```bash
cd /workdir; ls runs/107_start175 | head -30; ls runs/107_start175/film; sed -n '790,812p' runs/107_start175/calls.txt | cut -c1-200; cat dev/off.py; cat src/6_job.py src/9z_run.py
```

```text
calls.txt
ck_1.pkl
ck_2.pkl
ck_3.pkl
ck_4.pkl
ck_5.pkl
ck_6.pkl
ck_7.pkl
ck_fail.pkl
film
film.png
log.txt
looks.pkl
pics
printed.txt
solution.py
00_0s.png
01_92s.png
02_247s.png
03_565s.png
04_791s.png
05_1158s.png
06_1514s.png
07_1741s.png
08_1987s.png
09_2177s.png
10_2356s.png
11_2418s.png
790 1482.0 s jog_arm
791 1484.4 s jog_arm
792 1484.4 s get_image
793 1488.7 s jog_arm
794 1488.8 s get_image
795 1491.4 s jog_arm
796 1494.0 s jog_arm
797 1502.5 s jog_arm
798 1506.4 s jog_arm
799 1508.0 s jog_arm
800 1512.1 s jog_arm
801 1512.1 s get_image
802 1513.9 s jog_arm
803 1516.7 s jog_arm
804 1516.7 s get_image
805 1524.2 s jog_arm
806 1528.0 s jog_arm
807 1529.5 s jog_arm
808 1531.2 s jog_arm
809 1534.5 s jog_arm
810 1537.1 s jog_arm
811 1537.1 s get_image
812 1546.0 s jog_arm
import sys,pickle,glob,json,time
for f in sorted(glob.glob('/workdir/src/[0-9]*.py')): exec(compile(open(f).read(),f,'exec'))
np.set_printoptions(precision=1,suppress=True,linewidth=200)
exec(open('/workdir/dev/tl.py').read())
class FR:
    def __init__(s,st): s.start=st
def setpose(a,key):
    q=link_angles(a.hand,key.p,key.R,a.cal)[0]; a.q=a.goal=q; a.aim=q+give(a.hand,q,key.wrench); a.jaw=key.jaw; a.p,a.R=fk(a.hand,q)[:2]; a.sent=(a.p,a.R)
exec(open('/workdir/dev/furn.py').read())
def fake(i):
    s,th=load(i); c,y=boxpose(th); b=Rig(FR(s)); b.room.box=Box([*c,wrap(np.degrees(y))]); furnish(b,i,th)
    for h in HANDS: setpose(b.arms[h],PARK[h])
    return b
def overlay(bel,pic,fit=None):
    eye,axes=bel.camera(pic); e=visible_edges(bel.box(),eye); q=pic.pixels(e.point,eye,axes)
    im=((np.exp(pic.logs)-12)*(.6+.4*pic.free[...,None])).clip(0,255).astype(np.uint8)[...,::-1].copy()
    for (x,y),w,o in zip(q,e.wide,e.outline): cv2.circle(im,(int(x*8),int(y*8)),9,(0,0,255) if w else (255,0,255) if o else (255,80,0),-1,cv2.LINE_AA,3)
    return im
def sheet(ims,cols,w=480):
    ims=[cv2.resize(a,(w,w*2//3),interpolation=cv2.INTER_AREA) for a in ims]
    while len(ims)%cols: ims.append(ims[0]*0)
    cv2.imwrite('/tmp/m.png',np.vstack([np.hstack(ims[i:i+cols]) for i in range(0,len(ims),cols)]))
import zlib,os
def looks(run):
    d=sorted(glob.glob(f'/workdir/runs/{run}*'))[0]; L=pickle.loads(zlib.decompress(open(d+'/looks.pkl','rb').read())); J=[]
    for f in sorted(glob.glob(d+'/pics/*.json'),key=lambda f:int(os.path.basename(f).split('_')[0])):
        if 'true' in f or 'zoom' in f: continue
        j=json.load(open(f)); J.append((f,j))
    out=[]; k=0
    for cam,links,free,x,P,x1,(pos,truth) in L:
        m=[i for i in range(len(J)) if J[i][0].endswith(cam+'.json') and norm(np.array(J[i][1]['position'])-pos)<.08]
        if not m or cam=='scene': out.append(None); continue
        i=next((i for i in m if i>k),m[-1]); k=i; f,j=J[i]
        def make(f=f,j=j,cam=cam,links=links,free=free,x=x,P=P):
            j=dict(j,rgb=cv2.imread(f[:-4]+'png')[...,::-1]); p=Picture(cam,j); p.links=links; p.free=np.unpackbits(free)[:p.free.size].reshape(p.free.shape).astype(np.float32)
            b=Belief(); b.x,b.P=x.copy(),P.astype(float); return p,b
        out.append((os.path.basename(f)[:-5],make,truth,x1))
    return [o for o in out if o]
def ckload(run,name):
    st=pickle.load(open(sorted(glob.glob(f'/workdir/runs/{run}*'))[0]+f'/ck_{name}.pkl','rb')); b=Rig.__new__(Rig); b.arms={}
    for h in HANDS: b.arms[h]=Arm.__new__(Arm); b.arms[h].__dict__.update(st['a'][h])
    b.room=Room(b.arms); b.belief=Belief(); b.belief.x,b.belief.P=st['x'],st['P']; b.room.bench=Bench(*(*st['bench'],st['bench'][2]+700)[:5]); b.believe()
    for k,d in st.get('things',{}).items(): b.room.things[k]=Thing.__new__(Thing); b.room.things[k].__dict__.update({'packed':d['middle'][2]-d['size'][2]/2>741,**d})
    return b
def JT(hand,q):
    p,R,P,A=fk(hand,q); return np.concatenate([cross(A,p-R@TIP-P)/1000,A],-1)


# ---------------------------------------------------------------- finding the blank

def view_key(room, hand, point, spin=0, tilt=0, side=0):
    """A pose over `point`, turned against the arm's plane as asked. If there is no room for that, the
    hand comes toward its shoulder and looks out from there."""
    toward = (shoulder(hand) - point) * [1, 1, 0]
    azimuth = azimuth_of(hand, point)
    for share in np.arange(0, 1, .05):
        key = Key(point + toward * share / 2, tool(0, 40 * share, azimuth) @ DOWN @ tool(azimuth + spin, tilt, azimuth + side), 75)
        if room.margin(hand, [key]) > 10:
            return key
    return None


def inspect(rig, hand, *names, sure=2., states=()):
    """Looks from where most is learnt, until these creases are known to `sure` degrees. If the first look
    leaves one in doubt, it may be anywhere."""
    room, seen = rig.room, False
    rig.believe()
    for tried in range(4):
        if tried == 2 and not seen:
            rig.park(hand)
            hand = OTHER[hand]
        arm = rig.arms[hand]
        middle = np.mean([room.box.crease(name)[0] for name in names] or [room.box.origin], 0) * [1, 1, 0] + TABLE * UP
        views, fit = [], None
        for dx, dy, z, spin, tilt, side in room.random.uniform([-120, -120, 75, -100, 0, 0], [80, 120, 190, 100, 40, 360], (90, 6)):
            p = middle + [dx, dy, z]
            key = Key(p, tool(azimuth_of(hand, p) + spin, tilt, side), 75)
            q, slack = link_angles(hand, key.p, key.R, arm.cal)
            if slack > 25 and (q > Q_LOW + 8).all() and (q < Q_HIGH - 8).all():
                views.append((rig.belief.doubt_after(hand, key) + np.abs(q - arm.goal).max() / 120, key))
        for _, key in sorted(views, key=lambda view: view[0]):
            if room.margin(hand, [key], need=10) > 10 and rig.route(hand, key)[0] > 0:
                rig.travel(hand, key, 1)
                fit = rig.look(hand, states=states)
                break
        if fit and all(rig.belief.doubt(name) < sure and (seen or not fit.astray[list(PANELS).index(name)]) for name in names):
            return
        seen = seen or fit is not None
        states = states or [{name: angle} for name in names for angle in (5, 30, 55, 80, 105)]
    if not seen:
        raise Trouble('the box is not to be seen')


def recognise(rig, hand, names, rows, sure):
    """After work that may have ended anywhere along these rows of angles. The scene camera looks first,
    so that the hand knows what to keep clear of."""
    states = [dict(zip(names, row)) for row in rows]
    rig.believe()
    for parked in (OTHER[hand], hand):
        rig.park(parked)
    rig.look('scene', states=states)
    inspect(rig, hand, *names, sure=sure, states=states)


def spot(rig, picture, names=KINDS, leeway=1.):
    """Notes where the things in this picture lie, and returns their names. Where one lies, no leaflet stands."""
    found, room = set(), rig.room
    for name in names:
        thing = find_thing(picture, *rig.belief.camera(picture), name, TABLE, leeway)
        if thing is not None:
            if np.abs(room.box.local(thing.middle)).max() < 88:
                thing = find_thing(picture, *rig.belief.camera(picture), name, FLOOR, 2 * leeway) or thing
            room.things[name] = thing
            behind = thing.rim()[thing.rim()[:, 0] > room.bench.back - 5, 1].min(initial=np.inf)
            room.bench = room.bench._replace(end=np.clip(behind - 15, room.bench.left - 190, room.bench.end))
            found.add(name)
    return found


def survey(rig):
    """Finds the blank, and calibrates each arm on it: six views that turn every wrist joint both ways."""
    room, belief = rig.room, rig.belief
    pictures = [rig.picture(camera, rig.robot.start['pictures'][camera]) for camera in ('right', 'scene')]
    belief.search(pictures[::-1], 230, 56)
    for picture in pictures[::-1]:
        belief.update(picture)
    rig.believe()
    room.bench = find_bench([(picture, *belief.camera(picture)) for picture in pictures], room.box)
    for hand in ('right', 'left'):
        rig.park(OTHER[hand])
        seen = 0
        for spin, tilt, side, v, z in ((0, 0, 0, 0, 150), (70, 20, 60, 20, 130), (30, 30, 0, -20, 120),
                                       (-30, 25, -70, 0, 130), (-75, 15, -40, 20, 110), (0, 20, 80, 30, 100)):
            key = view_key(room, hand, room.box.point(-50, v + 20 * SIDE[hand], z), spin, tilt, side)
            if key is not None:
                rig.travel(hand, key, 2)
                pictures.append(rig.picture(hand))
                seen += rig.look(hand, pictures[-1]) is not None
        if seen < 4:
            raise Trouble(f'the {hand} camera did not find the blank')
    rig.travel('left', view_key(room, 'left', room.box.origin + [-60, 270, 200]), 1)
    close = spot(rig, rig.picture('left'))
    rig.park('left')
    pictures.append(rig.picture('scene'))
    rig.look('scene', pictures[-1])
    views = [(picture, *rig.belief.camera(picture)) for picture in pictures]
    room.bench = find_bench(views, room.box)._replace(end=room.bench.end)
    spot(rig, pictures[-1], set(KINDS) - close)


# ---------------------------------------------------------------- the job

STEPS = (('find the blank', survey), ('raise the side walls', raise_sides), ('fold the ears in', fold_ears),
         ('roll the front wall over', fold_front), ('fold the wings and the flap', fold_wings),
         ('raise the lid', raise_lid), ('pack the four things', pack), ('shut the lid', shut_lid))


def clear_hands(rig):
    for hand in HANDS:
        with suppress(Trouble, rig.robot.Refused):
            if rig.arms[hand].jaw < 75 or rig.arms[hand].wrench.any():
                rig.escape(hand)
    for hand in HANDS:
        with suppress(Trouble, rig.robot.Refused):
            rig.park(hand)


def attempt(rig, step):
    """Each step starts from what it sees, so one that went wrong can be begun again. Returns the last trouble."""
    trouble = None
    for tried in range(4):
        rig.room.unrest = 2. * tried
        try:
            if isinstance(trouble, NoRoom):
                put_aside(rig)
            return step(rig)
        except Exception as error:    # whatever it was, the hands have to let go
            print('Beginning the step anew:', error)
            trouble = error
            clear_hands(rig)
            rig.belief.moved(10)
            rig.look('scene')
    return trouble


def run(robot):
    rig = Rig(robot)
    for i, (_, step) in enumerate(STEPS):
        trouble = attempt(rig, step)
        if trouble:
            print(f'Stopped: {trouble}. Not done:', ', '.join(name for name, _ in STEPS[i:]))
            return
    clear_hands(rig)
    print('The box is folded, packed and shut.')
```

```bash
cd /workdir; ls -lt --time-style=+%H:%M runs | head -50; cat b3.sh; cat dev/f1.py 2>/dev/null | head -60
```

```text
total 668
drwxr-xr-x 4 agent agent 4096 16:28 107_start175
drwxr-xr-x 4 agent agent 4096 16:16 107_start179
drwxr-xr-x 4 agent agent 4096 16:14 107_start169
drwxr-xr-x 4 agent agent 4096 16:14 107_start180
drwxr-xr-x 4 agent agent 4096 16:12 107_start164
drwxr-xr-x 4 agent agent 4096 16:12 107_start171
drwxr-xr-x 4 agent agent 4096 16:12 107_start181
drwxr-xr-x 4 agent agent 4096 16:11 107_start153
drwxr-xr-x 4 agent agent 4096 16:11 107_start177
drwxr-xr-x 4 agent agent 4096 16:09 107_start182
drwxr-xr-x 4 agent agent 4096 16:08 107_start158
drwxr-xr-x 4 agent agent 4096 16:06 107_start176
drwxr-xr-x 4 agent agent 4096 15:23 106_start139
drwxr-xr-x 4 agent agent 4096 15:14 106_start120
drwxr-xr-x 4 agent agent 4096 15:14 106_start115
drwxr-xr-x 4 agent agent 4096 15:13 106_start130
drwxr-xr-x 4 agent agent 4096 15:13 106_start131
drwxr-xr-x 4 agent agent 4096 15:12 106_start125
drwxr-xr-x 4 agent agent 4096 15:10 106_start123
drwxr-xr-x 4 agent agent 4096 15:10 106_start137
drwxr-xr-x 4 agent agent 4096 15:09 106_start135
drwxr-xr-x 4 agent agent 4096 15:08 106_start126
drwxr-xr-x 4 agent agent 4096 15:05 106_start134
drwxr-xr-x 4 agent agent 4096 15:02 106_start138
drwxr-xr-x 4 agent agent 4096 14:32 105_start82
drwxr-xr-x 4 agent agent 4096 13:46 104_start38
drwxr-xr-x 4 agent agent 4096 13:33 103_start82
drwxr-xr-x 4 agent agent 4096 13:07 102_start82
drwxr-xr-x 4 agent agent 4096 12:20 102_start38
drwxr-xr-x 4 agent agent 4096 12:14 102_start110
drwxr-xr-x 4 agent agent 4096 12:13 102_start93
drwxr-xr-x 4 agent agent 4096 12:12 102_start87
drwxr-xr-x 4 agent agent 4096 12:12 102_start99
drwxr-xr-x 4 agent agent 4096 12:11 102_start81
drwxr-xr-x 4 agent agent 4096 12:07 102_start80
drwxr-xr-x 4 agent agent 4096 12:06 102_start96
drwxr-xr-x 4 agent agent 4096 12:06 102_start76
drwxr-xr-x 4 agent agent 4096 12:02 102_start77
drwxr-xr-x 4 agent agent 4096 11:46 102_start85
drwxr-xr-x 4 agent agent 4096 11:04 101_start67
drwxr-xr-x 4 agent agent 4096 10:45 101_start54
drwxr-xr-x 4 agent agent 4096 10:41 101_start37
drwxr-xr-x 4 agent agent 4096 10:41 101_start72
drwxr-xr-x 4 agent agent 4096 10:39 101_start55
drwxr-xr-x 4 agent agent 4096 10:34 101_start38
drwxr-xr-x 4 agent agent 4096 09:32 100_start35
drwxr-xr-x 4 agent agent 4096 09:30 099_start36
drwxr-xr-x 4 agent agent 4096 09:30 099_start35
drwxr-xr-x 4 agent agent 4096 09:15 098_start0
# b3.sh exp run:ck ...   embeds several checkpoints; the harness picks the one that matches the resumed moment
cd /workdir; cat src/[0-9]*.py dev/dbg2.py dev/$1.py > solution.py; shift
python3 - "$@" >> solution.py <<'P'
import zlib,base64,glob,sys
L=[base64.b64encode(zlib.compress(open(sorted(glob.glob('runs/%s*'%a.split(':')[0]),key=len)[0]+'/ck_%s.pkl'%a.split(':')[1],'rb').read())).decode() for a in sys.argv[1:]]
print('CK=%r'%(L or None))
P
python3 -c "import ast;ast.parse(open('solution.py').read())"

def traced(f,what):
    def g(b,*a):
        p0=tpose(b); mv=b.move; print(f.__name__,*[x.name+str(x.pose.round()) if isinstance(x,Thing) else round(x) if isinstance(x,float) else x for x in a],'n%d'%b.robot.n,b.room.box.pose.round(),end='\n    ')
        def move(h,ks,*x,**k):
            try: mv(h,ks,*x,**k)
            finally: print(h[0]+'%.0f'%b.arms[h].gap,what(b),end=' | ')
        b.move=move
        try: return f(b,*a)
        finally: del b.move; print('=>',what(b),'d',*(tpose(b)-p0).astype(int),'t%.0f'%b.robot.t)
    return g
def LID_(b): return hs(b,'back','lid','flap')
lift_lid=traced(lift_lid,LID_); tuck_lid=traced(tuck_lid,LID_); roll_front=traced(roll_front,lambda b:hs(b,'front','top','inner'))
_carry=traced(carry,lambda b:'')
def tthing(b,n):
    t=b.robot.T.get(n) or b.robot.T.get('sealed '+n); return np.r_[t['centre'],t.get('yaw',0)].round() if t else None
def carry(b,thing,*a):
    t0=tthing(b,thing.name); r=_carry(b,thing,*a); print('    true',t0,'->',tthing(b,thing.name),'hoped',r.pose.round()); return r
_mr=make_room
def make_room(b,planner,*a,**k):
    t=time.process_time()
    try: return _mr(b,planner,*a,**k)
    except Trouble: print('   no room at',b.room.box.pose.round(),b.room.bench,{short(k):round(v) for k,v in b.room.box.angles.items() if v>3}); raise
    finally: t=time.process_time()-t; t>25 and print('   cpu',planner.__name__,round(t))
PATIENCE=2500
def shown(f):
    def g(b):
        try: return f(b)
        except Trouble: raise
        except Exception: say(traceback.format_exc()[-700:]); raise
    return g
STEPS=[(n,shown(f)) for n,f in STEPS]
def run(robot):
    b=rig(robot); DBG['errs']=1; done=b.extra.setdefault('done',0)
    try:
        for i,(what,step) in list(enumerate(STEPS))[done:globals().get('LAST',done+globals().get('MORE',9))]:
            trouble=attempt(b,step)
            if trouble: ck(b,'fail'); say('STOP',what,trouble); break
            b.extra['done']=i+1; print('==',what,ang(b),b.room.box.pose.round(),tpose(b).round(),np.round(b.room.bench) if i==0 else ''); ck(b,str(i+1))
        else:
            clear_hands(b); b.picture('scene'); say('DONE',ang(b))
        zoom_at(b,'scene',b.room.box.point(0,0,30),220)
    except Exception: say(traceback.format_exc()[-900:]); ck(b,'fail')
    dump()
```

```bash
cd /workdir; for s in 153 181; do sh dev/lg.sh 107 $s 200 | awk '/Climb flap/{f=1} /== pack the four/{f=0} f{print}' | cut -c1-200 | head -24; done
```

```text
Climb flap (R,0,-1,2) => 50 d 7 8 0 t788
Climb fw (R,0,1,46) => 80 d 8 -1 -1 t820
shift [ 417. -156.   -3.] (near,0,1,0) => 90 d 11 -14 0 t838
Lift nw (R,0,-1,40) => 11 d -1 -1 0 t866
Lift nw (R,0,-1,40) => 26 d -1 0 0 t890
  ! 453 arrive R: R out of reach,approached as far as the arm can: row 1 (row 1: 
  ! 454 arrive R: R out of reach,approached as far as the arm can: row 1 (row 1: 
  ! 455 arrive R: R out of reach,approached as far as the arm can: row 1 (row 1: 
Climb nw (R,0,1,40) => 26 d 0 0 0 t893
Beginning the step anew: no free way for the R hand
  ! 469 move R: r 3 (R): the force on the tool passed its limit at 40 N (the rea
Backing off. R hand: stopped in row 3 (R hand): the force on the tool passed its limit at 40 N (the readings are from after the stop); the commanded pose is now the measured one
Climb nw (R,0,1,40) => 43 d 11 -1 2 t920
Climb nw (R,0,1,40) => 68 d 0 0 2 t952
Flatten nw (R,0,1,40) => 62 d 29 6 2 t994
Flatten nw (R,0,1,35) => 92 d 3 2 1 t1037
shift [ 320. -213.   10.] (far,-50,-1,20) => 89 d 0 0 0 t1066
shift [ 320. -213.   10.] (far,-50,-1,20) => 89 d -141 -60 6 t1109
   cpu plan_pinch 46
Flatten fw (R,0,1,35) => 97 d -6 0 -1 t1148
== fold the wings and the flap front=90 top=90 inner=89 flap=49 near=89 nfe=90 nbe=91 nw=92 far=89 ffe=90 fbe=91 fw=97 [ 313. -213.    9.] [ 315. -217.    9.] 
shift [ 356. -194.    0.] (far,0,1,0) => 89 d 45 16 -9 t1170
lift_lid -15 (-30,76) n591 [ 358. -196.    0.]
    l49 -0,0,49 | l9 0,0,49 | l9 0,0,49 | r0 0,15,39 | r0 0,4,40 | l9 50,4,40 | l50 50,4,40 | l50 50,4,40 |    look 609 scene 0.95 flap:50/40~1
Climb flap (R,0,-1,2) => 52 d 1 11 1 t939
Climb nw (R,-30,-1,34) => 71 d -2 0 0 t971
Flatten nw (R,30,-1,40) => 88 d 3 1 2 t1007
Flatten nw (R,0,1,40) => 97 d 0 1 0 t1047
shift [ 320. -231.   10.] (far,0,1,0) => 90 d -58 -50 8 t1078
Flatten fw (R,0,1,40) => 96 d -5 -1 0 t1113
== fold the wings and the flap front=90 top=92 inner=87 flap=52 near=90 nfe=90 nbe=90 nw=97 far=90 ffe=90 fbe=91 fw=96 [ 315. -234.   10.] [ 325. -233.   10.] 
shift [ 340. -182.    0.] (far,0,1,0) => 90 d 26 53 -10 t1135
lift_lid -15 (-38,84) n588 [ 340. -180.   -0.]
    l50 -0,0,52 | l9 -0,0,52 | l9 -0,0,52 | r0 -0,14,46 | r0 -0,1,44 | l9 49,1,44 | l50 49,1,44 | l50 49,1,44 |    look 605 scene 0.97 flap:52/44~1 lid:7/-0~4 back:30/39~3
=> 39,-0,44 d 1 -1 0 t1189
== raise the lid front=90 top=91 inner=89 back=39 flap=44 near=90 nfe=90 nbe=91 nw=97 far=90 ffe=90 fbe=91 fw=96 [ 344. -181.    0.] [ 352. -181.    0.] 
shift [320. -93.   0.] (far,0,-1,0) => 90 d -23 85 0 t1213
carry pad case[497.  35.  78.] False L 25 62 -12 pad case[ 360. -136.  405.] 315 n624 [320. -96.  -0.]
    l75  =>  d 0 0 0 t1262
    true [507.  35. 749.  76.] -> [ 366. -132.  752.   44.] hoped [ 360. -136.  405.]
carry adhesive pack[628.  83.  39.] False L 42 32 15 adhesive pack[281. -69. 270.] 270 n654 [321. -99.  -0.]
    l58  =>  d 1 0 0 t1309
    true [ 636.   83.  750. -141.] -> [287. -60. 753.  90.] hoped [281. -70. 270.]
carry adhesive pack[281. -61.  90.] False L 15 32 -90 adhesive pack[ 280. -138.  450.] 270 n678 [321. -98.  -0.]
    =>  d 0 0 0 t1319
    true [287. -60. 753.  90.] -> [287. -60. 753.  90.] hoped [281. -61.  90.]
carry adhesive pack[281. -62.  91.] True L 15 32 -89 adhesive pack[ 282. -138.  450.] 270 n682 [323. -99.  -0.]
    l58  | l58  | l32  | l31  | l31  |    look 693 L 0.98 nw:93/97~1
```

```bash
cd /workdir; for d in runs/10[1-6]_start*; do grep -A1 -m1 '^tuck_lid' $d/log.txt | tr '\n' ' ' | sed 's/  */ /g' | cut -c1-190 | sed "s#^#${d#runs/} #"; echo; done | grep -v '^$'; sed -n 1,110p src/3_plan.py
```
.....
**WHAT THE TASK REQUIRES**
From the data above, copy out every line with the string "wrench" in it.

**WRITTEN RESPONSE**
    q=link_angles(a.hand,key.p,key.R,a.cal)[0]; a.q=a.goal=q; a.aim=q+give(a.hand,q,key.wrench); a.jaw=key.jaw; a.p,a.R=fk(a.hand,q)[:2]; a.sent=(a.p,a.R)
            if rig.arms[hand].jaw < 75 or rig.arms[hand].wrench.any():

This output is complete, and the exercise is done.